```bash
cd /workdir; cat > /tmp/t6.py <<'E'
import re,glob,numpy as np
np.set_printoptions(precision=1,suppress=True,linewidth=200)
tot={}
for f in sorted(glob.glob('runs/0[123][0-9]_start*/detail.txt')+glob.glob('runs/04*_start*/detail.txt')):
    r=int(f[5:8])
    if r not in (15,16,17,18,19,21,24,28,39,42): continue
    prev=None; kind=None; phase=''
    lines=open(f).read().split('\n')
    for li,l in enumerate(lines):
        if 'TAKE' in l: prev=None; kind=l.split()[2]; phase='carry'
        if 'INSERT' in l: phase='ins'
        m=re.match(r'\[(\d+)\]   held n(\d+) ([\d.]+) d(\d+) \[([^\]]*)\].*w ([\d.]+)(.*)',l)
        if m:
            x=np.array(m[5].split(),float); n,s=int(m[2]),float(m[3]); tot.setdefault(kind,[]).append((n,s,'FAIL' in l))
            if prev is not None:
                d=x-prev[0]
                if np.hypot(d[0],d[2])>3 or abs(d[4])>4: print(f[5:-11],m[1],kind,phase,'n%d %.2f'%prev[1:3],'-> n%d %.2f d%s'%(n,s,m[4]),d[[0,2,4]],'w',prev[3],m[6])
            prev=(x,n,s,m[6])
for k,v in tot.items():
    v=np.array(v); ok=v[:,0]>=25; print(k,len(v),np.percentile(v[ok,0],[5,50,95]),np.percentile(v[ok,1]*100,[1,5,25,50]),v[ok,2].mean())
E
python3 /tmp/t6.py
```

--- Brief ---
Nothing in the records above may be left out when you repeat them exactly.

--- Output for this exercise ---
```bash
cd /workdir; cat > /tmp/t6.py <<'E'
import re,glob,numpy as np
np.set_printoptions(precision=1,suppress=True,linewidth=200)
tot={}
for f in sorted(glob.glob('runs/0[123][0-9]_start*/detail.txt')+glob.glob('runs/04*_start*/detail.txt')):
    r=int(f[5:8])
    if r not in (15,16,17,18,19,21,24,28,39,42): continue
    prev=None; kind=None; phase=''
    lines=open(f).read().split('\n')
    for li,l in enumerate(lines):
        if 'TAKE' in l: prev=None; kind=l.split()[2]; phase='carry'
        if 'INSERT' in l: phase='ins'
        m=re.match(r'\[(\d+)\]   held n(\d+) ([\d.]+) d(\d+) \[([^\]]*)\].*w ([\d.]+)(.*)',l)
        if m:
            x=np.array(m[5].split(),float); n,s=int(m[2]),float(m[3]); tot.setdefault(kind,[]).append((n,s,'FAIL' in l))
            if prev is not None:
                d=x-prev[0]
                if np.hypot(d[0],d[2])>3 or abs(d[4])>4: print(f[5:-11],m[1],kind,phase,'n%d %.2f'%prev[1:3],'-> n%d %.2f d%s'%(n,s,m[4]),d[[0,2,4]],'w',prev[3],m[6])
            prev=(x,n,s,m[6])
for k,v in tot.items():
    v=np.array(v); ok=v[:,0]>=25; print(k,len(v),np.percentile(v[ok,0],[5,50,95]),np.percentile(v[ok,1]*100,[1,5,25,50]),v[ok,2].mean())
E
python3 /tmp/t6.py
```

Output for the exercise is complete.